Monthly Investment Briefing:
Inflation, the new norm in a post-pandemic world?

Key Points.

  • Underlying concerns rumble on as the war continues to rage in Ukraine, sanctions against Russia continuing to put upward pressure on oil and gas prices which are affecting the cost-of-living.
  • Incessant negativity proves detrimental for equities and markets remain volatile.
  • The short-term outlook remains clouded, but there are signs that inflation is peaking in some areas.
  • We come into the second half of 2022 fully invested in equities as we position portfolios for a rebound in markets, with a balance between value and growth and an emphasis on quality.
  • The consequences of the war in Ukraine will remain with us for some time but we are positioned to take advantage of the eventual global recovery.

What has happened over the last 3 months…

June kicked off with positive headlines dominated by the Jubilee events that saw the whole country come together in celebration of the Queen’s landmark 70-year reign. However, as we all enjoyed the extended bank holiday, underlying concerns rumbled on as the war in Ukraine continued to rage, now focused on the eastern Donbas region, with no signs of abating. The ongoing sanctions against Russia continued to put upward pressure on oil and gas prices that has really started to filter through to the costs-of-living, which are rising at a significant pace. In the face of such inflationary pressures, central banks remain committed to the hawkish path of higher interest rates and policies to unwind the money printing that had come to dominate western economies over the last ten years.

Market reaction during the month of June…
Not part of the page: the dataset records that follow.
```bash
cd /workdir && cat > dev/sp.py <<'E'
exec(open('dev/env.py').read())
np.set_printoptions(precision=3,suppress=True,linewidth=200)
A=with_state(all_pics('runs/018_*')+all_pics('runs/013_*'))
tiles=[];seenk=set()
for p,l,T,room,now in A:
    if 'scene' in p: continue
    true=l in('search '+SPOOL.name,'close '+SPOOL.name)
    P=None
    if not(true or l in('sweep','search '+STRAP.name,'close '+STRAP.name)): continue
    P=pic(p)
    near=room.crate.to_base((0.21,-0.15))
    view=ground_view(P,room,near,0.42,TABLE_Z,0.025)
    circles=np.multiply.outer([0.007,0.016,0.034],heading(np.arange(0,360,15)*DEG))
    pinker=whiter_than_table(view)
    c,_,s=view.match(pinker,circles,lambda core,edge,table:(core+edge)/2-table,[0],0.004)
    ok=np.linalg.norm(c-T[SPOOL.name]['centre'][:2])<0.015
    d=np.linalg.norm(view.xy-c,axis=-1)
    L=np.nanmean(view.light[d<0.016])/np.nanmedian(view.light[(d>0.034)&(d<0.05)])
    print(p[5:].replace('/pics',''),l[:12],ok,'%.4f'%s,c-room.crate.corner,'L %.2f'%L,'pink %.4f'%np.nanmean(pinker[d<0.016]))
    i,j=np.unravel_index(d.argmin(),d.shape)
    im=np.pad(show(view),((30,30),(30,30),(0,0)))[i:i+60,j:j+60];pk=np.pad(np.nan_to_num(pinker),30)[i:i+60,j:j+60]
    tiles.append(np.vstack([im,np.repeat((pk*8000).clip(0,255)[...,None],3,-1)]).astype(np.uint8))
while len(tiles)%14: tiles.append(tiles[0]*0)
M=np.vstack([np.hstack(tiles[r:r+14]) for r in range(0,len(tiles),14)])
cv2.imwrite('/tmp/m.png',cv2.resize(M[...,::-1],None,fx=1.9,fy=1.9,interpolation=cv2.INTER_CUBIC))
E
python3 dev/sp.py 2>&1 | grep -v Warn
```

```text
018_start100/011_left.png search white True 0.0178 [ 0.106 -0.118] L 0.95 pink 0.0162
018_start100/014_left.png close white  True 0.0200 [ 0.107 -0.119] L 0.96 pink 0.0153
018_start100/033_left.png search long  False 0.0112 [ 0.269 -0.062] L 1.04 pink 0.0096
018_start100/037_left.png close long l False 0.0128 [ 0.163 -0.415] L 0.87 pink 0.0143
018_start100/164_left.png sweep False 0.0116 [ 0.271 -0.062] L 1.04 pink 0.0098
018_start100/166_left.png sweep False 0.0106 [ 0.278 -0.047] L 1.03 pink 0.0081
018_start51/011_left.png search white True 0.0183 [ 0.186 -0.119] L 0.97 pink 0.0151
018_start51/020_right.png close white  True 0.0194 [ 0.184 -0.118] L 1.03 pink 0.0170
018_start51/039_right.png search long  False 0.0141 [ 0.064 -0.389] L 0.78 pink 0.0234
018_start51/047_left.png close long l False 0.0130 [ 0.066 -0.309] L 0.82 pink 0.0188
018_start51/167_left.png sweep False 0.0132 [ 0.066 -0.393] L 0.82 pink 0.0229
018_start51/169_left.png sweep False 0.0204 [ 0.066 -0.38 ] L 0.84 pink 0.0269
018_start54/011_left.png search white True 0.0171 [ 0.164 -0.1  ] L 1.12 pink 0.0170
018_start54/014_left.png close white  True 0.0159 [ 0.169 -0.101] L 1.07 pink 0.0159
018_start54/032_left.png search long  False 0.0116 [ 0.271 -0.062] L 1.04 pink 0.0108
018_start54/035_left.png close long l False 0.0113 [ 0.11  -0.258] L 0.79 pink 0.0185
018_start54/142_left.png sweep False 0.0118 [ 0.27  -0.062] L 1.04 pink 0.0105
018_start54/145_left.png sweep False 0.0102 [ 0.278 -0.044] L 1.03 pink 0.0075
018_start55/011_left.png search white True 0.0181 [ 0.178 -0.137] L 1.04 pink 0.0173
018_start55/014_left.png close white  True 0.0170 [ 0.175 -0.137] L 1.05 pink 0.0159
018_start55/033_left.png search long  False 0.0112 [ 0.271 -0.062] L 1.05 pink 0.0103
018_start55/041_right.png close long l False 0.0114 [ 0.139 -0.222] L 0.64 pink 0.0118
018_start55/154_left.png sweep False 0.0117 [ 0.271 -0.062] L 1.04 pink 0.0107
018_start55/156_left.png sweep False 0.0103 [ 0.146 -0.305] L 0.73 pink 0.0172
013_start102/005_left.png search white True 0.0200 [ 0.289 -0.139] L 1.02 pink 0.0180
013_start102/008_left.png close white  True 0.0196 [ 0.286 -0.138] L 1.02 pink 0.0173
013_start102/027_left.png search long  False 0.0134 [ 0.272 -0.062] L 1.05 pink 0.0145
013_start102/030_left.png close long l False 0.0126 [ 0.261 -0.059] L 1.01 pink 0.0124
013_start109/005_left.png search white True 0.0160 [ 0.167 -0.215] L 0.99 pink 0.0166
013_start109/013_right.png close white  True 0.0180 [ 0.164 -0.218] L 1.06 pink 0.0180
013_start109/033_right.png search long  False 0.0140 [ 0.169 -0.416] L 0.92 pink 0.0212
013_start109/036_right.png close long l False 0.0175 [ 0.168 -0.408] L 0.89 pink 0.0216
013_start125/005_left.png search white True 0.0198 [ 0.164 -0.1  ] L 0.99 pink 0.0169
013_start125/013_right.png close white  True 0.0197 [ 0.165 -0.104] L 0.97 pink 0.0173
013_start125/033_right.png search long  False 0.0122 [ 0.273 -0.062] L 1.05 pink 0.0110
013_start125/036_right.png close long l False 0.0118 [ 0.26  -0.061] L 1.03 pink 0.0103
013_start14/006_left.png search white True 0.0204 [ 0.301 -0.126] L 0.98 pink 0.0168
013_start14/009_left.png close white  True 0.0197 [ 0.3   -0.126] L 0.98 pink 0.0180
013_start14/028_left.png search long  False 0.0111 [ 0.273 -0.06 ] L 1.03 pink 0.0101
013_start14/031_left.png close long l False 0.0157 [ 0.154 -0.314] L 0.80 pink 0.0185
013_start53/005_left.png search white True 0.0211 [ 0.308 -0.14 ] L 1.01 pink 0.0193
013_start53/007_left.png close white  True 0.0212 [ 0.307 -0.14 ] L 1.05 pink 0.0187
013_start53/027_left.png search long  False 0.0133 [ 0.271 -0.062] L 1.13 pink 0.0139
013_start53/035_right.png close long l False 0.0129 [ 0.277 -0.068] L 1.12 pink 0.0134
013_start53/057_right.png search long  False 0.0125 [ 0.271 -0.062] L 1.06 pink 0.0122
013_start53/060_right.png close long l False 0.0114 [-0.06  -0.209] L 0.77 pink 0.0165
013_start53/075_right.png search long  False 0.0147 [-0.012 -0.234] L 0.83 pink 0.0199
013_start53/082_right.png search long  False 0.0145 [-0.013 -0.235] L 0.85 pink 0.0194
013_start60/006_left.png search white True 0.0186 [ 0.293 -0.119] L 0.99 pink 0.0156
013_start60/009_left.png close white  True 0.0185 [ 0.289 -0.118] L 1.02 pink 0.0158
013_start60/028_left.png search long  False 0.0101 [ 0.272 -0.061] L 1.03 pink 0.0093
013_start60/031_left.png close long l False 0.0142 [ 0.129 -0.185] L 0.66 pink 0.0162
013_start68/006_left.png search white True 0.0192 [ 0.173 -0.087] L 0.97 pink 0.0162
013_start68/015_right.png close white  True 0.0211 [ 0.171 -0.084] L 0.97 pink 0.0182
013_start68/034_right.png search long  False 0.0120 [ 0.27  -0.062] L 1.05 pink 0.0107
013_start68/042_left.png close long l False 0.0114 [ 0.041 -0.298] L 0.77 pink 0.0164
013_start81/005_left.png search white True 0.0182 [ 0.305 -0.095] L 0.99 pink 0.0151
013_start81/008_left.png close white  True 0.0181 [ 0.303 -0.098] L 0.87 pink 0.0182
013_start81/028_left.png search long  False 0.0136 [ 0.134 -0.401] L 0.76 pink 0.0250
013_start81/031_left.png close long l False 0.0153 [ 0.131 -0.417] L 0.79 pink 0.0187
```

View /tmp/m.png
The incessant negativity through June was detrimental to equities, as market volatility remained elevated investors remained cautious, given the ongoing inflationary environment and the acceptance of higher interest rates. Over the period the FTSE 100 was down 5.76% and up 1.8% over 12 months. In sterling terms, the more technology biased US S&P 500 index fell 4.93% over the month and was up 0.20% over 12 months. In Sterling terms, the global FTSE All World Equity Index was down 5.10% over the month and down 5.57% over the 12-month period.

Where are we now…

The short term outlook remains clouded; however, we are beginning to see some positive signs that inflation might be peaking in some areas. Consumers are beginning to rein in their spending, retailers have over built their inventories resulting in a glut of products that will end up on sale, a deflationary force. The Chinese economy is beginning to reopen, slowly unclogging global supply chains, key commodities have begun to fall including copper, lumber, and iron ore, which helps apply some additional deflationary forces to the equation. Nevertheless, despite these glimmers of hope, the process of reducing inflation whilst avoiding a recession will take time, and we will likely need to become accustomed to a higher natural rate of inflation than we have been used to over the last couple of decades.

How we have been managing bespoke portfolios through June…

During the month we bought Intermediate Capital Group (ICG) across portfolios, a FTSE 100 alternative asset management firm with a 30 year track record across multiple cycles.  The company has a global footprint, specializing in private equity, private debt, real assets and credit. Investment at the ICG company level provides investors exposure to a firm that is well positioned to grow and benefit from the medium to long term opportunities these niche markets offer during such volatile times. The shares are trading at an excellent valuation with a dividend yield of rough 5.5% at the time of purchase.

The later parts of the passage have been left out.